И ее голос. Широкий в палитре звуков, глубокий в уникальном тембре. Пусть я не понимаю, как нам теперь выступать с группой, ведь для девушки это опасно, нельзя мелькать и привлекать к себе внимание. Но я горжусь собой, что нашел ее, не прошел мимо, услышал, разглядел в образе гламурной девочки на концерте настоящую Звезду. Только мою Звезду. Хочу, чтобы мои песни пела только она, если не она – то никто и никак.
– Ву-у-ульф, – задыхаясь от ярости моего языка, Вера отстраняется и повисает на шее, впивается ногтями в кожу, оставляя полумесяцы. – Я с ума от тебя схожу, Гроза Младший.
– Я уже сошел. Из-за тебя, Булавка Звездная.
Она кладет ладони мне на щёки, смотрит пронзительно, облизывает свои губы коротким движением и, топая кончиками пальцев по шее и груди, оглаживает ладонью мой живот и, срывая руку ниже, ласково проводит вдоль налитого ствола и захватывает его в кольцо. А затем, улыбнувшись на мой сдавленный «ох», встает на колени передо мной, отчего я почти теряю нить реальности. Меня так колбасит, что не передать словами.
– Уверена? – провожу большим пальцем по острой скуле, цепляю припухшую нижнюю губу, оттягиваю немного и позволяю ей вернуться на место. Вера подхватывает подушечку и соскальзывает языком вниз, рассыпая по телу тысячи приятных иголок.
Она не отвечает, просто склоняется, вода льется ей на темечко, насыщая ее золотой блонд медью. Вера сначала ласкает пальцами, изучает, рисует линии и зигзаги. Я подрагиваю и хриплю в потолок душевой кабины. Одной рукой упираюсь в стену, вторую запускаю в короткие мокрые волосы булавки и хватаю, хватаю… губами воду, воздух, страсть...

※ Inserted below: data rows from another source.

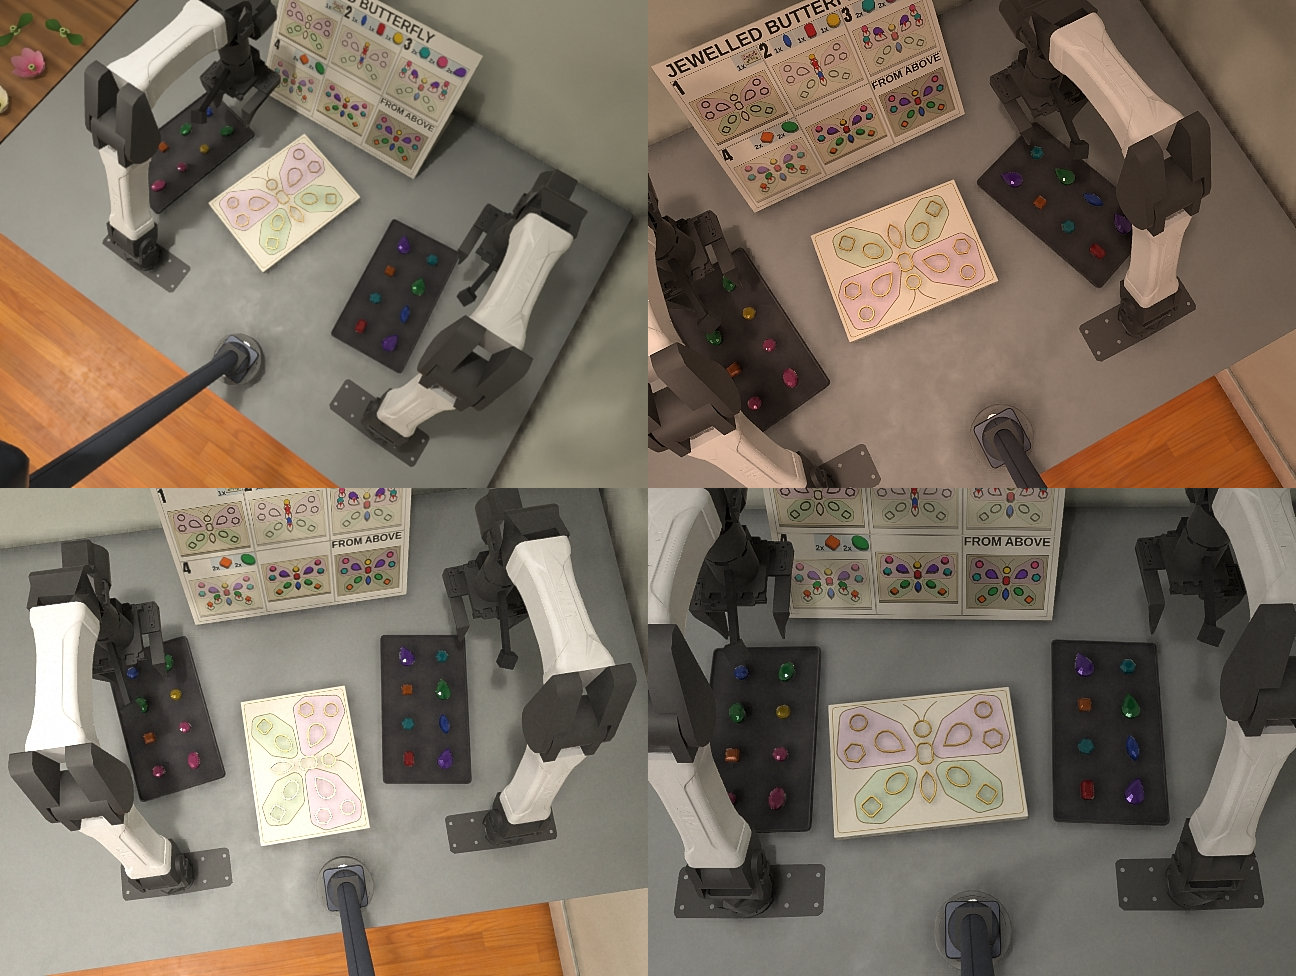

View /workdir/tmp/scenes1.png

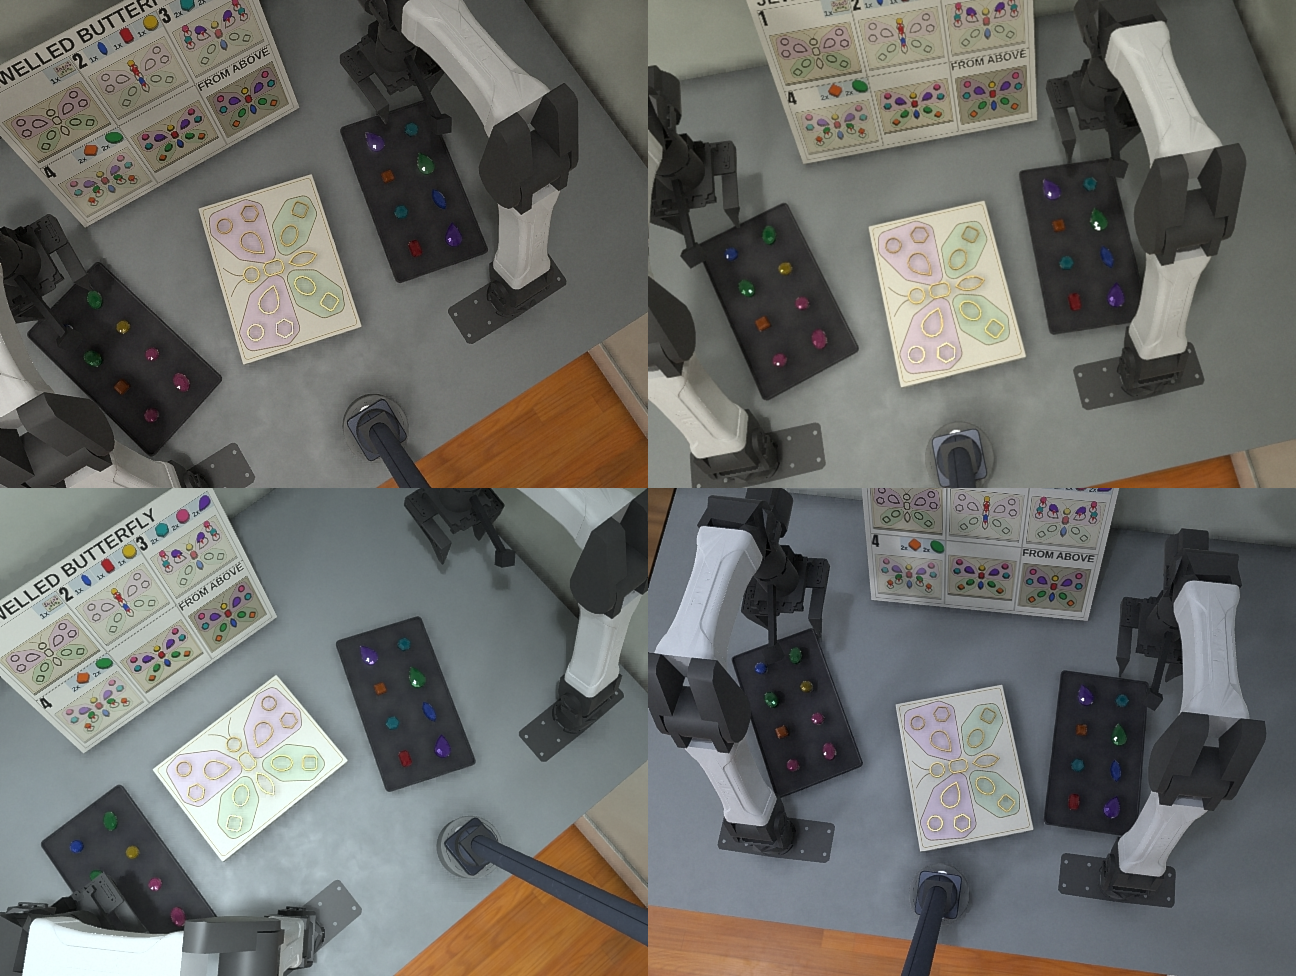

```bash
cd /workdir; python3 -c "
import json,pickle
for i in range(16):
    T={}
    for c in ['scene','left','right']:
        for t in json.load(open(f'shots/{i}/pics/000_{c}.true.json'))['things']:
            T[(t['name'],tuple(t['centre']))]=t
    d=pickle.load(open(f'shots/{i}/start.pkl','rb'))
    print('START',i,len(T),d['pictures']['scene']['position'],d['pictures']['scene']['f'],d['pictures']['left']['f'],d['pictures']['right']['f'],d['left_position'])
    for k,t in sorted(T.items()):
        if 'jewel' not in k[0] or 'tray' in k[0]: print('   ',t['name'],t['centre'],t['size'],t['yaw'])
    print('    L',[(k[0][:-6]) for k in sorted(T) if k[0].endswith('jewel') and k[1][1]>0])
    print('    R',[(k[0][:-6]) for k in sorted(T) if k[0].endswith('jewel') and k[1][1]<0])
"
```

И маленькая нежно и осторожно проводит языком вверх, едва касаясь, и, не позволяя мне опомниться, плавно накрывает пульсирующее место губами.
– О, блядь, булавка, ты меня убить решила… – выдыхаю в клокочущую тишину.
Ее движения неловкие, но они поднимают меня над землей, вот-вот ноги оторвутся от пола, и я улечу, далеко и надолго.
Два-три движения вверх-вниз язычком, захват глубже, маленький укус и снова захват. Вверх, вниз. И острый импульс пробивает позвоночник. Я так сдерживался, что просто не смог терпеть дольше. Волны накатывают постепенно, скручиваясь спиралью, а затем я взрываясь настоящим фейерверком. Отстраняюсь, чтобы не пугать девушку, и, придерживая себя рукой, кончаю на поддон.
Вера смущенно закусывает губу, поглаживает мои ноги, успокаивая, а меня дергает от бешеного оргазма.
– Ты неземная, – тяну булавку за подмышки и заставляю встать у стены. – Думаешь, сбежишь от меня без сладости?